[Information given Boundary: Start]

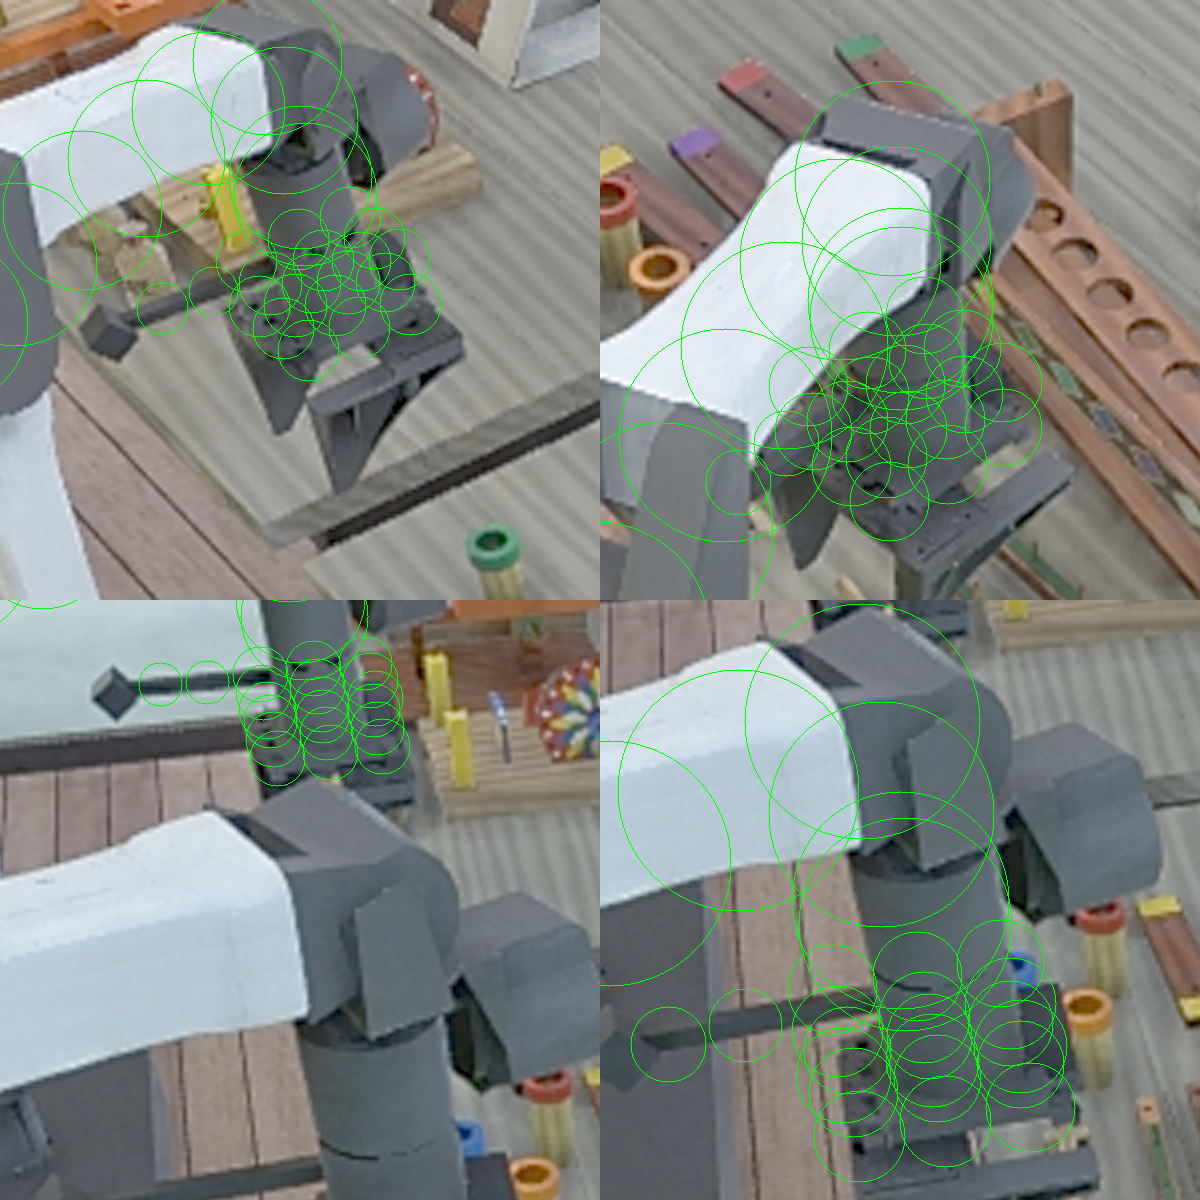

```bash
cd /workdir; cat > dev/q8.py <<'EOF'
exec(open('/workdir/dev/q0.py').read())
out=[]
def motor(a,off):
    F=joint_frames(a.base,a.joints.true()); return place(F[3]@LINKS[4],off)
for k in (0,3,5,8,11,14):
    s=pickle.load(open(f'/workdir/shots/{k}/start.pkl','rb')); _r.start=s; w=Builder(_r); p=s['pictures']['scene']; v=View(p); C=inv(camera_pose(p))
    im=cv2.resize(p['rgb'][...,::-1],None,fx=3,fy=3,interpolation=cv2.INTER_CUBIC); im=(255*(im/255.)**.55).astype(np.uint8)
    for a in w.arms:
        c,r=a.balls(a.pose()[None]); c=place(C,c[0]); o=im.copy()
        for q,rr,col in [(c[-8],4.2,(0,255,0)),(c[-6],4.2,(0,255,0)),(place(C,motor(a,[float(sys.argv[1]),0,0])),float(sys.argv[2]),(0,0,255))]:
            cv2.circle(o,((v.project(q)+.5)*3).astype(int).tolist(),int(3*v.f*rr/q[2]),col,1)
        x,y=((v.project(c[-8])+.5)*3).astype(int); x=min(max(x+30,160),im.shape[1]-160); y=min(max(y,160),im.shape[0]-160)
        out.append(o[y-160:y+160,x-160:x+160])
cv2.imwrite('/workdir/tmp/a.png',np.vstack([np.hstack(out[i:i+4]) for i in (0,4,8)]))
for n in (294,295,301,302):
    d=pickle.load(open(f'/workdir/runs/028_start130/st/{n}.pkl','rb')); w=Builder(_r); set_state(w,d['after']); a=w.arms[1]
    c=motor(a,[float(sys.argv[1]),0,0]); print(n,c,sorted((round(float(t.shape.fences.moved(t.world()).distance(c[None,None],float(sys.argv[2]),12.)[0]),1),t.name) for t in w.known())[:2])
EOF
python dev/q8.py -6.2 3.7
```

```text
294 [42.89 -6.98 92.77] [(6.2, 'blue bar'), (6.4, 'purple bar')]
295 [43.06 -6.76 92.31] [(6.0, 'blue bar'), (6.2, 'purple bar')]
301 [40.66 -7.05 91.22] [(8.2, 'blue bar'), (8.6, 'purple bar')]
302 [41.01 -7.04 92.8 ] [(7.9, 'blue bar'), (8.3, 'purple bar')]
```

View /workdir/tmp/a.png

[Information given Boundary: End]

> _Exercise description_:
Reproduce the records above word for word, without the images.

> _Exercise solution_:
```bash
cd /workdir; cat > dev/q8.py <<'EOF'
exec(open('/workdir/dev/q0.py').read())
out=[]
def motor(a,off):
    F=joint_frames(a.base,a.joints.true()); return place(F[3]@LINKS[4],off)
for k in (0,3,5,8,11,14):
    s=pickle.load(open(f'/workdir/shots/{k}/start.pkl','rb')); _r.start=s; w=Builder(_r); p=s['pictures']['scene']; v=View(p); C=inv(camera_pose(p))
    im=cv2.resize(p['rgb'][...,::-1],None,fx=3,fy=3,interpolation=cv2.INTER_CUBIC); im=(255*(im/255.)**.55).astype(np.uint8)
    for a in w.arms:
        c,r=a.balls(a.pose()[None]); c=place(C,c[0]); o=im.copy()
        for q,rr,col in [(c[-8],4.2,(0,255,0)),(c[-6],4.2,(0,255,0)),(place(C,motor(a,[float(sys.argv[1]),0,0])),float(sys.argv[2]),(0,0,255))]:
            cv2.circle(o,((v.project(q)+.5)*3).astype(int).tolist(),int(3*v.f*rr/q[2]),col,1)
        x,y=((v.project(c[-8])+.5)*3).astype(int); x=min(max(x+30,160),im.shape[1]-160); y=min(max(y,160),im.shape[0]-160)
        out.append(o[y-160:y+160,x-160:x+160])
cv2.imwrite('/workdir/tmp/a.png',np.vstack([np.hstack(out[i:i+4]) for i in (0,4,8)]))
for n in (294,295,301,302):
    d=pickle.load(open(f'/workdir/runs/028_start130/st/{n}.pkl','rb')); w=Builder(_r); set_state(w,d['after']); a=w.arms[1]
    c=motor(a,[float(sys.argv[1]),0,0]); print(n,c,sorted((round(float(t.shape.fences.moved(t.world()).distance(c[None,None],float(sys.argv[2]),12.)[0]),1),t.name) for t in w.known())[:2])
EOF
python dev/q8.py -6.2 3.7
```

```text
294 [42.89 -6.98 92.77] [(6.2, 'blue bar'), (6.4, 'purple bar')]
295 [43.06 -6.76 92.31] [(6.0, 'blue bar'), (6.2, 'purple bar')]
301 [40.66 -7.05 91.22] [(8.2, 'blue bar'), (8.6, 'purple bar')]
302 [41.01 -7.04 92.8 ] [(7.9, 'blue bar'), (8.3, 'purple bar')]
```

View /workdir/tmp/a.png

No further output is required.